Thanks Beastro, I really appreciated your posts.
Women need advice and solutions and not to feel understood/heard and men need to the opposite. Anyone who doubts that about a guy, consider a decent hard working dude who feels underappreciated at his job that has resentment and bitterness infect his life, something that could easily be dispelled by a little acknowledgement from his superiors even if he gets nothing tangible from it but a pant on the back.
Yeah, there's a lot of overlap there with this pissed housewife trope. Years of un-or-barely-acknowledged work is grating, no matter who it's for. I squarely believe that at the end of the day most of us, whether we're comfortable with it or not, are wanting to feel understood -- we just go about it in very different ways. I've known so many men who are emotionally toddlers despite being terribly smart, expecting their work to speak for them and their intelligence. I'm just really sceptical that that can ever work out, versus the reality that we do share in all being ultimately quite vulnerable, scared creatures on this earth.
In a sense incels are a great example of this, they put up walls where they should be attempting to let their guard down.
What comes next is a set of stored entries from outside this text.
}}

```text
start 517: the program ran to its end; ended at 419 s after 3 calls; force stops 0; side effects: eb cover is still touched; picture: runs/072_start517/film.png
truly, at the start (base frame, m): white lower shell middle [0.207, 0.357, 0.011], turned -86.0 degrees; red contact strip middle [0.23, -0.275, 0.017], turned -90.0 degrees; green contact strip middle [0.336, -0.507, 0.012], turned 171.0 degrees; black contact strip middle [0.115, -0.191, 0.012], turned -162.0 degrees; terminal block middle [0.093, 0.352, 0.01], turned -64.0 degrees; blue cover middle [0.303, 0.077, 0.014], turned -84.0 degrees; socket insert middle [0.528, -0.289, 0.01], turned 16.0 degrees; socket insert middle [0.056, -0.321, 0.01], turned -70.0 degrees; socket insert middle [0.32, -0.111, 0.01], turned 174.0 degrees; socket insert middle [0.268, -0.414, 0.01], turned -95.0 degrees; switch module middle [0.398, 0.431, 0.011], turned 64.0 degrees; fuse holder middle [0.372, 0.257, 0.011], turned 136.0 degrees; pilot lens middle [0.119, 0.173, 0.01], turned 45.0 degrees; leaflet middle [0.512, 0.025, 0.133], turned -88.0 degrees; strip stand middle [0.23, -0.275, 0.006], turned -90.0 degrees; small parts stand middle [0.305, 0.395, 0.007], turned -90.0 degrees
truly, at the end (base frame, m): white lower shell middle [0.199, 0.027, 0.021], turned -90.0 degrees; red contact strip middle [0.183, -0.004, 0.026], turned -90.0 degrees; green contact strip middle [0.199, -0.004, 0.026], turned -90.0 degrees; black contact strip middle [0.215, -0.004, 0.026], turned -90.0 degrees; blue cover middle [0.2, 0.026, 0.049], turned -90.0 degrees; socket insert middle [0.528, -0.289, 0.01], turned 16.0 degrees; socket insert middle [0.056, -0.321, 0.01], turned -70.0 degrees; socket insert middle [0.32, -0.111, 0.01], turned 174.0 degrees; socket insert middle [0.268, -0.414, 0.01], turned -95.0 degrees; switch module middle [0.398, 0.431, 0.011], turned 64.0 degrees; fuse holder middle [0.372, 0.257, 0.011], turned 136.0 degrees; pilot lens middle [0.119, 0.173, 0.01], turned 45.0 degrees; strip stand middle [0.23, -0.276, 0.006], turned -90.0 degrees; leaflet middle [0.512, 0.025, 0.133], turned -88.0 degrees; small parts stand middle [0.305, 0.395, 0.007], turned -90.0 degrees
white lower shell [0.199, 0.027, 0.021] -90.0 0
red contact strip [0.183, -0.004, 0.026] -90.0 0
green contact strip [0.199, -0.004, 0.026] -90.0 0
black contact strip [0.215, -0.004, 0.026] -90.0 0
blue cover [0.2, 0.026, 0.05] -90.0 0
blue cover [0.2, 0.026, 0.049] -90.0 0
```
Talking can help orient you and does so in ways that at first don't make sense. Simply doing what is needed often isn't enough, especially when your disposition leads you into undermining yourself doing things that are nominally good and would help, but they are being counter-productive. Being hard on yourself and always pushing for improvement can be good, but you get the positive feedback loop going negative, then you need to stop and think.
The problem there is simple thought and self-reflection often aren't enough. Vocalizing, especially to someone else comes with things that you cannot do talking alone or in your own mind. Whatever impact those thoughts have, they cannot have the full impact that comes with saying them to someone else's face, and that isn't a simple "Letting it out" thing, it also helps hammer things home and have them sink in.
The reason I brought up the whole men-women thing (though it has very obvious limits, like any generalisation) is just this; common experience of guys thinking a woman is trying to get help or advice -- i.e. that she's helpless -- when in fact she doesn't need any input on actually actionable steps but is instead just trying make sense of her emotional world and what's important, or that it's even valued suffering in the first place.
No, for the same reason being merciful on yourself isn't the same as excuse making and molly coddling yourself.
On this I think we need to define what the whole 'man up' thing actually means here then; because 99.9% of the time I've seen guys "man up" it's involved a mixture of negative-self talk and avoiding confronting that sense of self-loathing honestly. Like anyone who deals with a chronic internal critic
is dealing with childhood remnants.
I know I'm totally injecting myself into this context, because I struggle endlessly with appreciating anything I do -- could work straight for a week with no real breaks but sleep and I'd still feel like 'doing something nice' like drawing or even reading
fiction was nothing short of self-indulgence. (The only upside is knowing where it comes from, if only that were enough to dismiss it!)
(And yeah, I know about shoutbox antics, I would care much less if it was just memes and didn't instead come across as a weird, circuitous route to validating their own completely unhinged levels of misogyny.)